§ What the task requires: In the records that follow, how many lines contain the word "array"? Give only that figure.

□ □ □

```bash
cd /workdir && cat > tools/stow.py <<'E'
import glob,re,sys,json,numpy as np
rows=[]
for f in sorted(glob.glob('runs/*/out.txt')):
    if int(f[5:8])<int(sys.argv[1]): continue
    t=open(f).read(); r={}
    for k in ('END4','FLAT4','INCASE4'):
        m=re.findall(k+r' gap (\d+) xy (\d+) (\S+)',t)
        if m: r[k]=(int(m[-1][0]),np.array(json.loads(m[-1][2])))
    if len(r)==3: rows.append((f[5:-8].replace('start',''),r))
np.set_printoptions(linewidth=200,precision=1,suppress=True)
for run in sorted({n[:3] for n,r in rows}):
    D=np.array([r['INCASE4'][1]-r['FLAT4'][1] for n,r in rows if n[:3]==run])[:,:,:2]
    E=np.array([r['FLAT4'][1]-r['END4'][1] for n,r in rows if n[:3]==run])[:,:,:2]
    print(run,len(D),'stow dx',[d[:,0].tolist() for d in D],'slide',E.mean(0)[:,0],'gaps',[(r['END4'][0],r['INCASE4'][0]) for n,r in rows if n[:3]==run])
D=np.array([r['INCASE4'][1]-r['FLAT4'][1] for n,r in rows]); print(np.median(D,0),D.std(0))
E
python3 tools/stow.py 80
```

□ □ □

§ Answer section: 4